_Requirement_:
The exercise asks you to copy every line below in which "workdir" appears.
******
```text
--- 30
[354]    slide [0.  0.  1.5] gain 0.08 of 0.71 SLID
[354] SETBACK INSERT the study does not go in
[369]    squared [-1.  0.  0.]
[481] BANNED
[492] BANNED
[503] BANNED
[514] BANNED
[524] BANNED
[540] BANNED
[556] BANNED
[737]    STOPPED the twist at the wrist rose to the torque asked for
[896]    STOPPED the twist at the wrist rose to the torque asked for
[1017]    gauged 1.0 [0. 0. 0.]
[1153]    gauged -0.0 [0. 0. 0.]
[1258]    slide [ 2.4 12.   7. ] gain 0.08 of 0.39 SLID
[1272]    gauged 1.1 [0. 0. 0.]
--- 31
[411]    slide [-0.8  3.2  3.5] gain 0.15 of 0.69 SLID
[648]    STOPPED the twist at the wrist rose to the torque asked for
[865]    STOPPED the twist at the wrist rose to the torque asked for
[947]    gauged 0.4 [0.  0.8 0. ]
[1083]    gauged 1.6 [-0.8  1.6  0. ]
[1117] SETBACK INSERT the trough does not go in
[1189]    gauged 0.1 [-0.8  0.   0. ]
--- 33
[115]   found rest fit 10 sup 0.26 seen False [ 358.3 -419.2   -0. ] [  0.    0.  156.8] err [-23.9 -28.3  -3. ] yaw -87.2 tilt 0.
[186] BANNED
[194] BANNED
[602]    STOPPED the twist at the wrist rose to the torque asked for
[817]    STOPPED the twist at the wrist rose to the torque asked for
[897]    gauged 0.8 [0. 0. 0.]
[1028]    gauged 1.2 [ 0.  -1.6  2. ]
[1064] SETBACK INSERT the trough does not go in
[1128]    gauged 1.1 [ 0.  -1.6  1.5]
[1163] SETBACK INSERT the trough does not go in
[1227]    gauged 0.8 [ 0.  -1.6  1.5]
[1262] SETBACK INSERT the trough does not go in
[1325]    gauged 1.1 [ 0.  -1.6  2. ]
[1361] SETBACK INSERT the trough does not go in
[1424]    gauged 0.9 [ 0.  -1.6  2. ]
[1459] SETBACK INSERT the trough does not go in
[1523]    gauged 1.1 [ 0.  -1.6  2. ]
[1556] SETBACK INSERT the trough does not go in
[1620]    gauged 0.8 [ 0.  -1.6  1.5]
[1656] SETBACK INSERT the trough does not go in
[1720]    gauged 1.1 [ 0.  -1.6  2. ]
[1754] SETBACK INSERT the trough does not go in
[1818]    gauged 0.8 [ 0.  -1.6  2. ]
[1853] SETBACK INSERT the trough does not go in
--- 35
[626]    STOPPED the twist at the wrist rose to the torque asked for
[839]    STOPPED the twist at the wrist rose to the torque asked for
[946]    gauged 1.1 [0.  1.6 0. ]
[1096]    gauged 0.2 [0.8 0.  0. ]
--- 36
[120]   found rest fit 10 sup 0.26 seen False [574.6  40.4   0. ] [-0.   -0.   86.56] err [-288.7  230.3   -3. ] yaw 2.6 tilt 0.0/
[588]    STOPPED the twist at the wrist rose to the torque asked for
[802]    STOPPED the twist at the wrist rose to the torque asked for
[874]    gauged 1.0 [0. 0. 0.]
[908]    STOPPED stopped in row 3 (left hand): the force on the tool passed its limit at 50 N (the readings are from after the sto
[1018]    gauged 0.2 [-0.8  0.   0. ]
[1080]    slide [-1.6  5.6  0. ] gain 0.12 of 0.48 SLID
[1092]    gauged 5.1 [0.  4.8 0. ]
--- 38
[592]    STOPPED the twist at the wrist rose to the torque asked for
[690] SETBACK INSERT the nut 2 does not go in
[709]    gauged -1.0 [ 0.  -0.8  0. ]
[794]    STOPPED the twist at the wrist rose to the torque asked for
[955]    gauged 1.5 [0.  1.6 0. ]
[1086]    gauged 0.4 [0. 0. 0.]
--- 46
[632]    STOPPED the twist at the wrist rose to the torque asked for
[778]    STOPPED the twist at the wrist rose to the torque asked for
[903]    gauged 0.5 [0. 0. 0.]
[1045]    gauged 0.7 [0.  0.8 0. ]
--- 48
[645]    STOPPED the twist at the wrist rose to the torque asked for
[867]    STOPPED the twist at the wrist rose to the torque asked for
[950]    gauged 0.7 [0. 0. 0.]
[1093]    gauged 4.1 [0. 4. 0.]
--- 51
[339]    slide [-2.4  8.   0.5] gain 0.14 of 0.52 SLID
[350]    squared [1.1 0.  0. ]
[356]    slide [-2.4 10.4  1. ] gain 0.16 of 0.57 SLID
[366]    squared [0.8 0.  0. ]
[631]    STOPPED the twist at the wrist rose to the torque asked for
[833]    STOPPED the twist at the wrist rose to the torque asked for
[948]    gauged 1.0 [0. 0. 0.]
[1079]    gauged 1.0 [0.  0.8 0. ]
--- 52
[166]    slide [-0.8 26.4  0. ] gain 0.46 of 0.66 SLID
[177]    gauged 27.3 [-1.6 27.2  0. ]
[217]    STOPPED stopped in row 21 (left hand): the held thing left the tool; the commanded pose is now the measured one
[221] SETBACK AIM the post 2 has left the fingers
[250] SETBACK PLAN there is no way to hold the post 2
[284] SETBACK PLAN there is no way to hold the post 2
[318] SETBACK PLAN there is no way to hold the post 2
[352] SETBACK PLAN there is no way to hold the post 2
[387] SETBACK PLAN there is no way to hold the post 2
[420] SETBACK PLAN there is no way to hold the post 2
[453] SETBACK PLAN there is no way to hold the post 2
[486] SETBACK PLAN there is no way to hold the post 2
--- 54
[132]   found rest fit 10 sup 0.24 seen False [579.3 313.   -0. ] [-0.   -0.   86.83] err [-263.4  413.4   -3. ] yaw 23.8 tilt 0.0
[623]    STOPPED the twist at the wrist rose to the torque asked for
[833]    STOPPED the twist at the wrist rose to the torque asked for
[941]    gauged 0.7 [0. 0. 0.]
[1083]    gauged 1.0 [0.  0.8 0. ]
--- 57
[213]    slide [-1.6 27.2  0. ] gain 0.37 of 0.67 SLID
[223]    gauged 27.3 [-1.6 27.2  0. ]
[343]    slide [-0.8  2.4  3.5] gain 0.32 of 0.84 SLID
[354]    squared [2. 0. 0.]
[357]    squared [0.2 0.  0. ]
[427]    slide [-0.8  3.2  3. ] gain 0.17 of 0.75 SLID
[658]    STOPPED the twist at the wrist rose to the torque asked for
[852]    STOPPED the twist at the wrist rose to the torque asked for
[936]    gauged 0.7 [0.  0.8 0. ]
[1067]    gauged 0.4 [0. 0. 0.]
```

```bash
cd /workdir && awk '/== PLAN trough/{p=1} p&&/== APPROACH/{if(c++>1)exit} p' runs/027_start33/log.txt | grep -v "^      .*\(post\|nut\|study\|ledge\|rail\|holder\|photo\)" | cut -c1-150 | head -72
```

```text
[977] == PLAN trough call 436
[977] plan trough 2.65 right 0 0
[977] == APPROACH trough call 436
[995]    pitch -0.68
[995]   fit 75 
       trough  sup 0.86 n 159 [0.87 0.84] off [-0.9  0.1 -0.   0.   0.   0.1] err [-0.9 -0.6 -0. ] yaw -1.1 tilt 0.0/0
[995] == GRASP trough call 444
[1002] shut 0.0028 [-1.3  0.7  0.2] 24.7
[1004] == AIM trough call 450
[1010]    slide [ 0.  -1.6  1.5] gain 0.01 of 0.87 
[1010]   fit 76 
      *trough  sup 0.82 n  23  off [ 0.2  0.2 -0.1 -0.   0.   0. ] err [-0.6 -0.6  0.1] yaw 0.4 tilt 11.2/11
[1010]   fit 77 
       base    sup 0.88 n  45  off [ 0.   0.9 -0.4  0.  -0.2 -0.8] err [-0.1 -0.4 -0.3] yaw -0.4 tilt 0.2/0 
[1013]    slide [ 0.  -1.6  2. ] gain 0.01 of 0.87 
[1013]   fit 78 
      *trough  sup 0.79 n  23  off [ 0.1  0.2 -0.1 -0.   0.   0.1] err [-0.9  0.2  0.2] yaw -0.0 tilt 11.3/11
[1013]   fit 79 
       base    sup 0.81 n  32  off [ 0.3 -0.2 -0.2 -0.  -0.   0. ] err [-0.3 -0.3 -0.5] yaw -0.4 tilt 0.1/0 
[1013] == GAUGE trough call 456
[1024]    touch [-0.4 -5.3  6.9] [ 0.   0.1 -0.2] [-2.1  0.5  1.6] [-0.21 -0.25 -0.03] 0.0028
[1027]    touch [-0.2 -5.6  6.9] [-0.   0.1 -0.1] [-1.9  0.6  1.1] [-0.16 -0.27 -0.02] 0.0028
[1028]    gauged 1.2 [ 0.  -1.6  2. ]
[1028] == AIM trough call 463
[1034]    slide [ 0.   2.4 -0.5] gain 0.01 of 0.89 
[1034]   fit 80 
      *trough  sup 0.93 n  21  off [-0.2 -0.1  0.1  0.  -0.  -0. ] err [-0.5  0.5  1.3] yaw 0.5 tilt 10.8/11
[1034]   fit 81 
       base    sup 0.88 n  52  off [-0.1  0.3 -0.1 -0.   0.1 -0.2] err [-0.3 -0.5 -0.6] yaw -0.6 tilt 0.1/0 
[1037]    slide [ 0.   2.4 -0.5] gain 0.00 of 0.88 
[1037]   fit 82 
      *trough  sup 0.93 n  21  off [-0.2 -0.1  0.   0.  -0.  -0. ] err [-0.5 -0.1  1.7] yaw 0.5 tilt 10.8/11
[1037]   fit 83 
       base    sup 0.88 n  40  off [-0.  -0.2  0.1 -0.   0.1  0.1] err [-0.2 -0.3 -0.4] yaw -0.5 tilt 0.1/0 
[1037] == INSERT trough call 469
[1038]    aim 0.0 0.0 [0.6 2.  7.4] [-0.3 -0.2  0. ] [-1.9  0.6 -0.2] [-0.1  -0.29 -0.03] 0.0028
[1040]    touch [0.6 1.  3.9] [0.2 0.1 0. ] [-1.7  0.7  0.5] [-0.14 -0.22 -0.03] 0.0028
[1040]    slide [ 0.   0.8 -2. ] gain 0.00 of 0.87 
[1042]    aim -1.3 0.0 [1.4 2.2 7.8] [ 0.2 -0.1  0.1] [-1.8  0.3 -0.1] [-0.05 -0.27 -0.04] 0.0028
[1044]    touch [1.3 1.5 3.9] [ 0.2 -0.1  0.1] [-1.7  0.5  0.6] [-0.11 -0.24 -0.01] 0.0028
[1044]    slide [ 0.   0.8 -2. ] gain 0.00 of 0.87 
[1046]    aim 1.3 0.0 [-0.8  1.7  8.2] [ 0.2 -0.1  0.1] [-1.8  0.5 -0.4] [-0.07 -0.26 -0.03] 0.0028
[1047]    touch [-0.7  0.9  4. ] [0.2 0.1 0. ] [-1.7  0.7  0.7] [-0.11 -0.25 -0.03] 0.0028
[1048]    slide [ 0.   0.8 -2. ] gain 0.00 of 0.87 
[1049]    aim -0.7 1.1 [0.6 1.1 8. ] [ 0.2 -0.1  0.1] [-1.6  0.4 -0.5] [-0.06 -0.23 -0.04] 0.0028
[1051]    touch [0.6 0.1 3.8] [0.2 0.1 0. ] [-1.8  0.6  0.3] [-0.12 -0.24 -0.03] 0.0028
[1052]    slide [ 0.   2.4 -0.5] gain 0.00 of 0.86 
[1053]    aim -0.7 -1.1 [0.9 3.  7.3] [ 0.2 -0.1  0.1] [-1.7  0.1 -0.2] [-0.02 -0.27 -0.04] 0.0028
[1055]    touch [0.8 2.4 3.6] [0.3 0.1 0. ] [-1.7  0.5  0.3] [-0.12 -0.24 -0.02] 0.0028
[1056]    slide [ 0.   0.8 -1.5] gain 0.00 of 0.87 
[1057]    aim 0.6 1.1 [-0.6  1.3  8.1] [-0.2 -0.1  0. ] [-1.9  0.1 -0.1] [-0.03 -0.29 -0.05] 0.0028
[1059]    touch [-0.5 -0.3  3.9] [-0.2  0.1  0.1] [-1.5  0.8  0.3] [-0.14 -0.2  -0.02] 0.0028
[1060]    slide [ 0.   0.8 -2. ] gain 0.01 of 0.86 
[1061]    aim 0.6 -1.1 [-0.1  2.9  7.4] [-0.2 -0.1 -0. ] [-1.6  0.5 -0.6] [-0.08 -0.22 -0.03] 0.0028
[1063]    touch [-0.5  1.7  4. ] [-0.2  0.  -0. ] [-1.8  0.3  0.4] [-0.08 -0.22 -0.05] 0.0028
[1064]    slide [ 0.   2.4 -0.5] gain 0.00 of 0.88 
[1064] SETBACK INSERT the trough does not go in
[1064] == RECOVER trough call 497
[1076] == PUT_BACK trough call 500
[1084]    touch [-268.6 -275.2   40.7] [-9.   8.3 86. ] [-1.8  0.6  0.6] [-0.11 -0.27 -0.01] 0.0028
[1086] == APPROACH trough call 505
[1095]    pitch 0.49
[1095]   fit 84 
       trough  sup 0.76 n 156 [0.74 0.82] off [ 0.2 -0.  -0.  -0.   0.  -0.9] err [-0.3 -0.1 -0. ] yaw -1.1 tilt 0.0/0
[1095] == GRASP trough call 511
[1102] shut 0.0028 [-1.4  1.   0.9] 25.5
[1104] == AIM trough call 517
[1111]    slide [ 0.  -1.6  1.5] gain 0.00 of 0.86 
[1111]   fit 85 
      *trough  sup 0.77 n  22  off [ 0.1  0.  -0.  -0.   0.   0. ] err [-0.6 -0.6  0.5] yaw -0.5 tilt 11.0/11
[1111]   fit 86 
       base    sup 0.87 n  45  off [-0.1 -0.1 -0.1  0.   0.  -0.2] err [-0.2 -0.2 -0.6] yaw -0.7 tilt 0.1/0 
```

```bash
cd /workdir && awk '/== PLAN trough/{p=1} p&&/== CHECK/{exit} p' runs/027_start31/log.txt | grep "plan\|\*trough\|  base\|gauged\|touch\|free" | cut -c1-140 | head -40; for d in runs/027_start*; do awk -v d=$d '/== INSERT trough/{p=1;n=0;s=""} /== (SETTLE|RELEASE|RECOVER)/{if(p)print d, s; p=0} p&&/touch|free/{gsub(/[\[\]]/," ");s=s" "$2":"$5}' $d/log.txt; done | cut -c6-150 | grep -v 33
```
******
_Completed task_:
cd /workdir && awk '/== PLAN trough/{p=1} p&&/== APPROACH/{if(c++>1)exit} p' runs/027_start33/log.txt | grep -v "^      .*\(post\|nut\|study\|ledge\|rail\|holder\|photo\)" | cut -c1-150 | head -72
cd /workdir && awk '/== PLAN trough/{p=1} p&&/== CHECK/{exit} p' runs/027_start31/log.txt | grep "plan\|\*trough\|  base\|gauged\|touch\|free" | cut -c1-140 | head -40; for d in runs/027_start*; do awk -v d=$d '/== INSERT trough/{p=1;n=0;s=""} /== (SETTLE|RELEASE|RECOVER)/{if(p)print d, s; p=0} p&&/touch|free/{gsub(/[\[\]]/," ");s=s" "$2":"$5}' $d/log.txt; done | cut -c6-150 | grep -v 33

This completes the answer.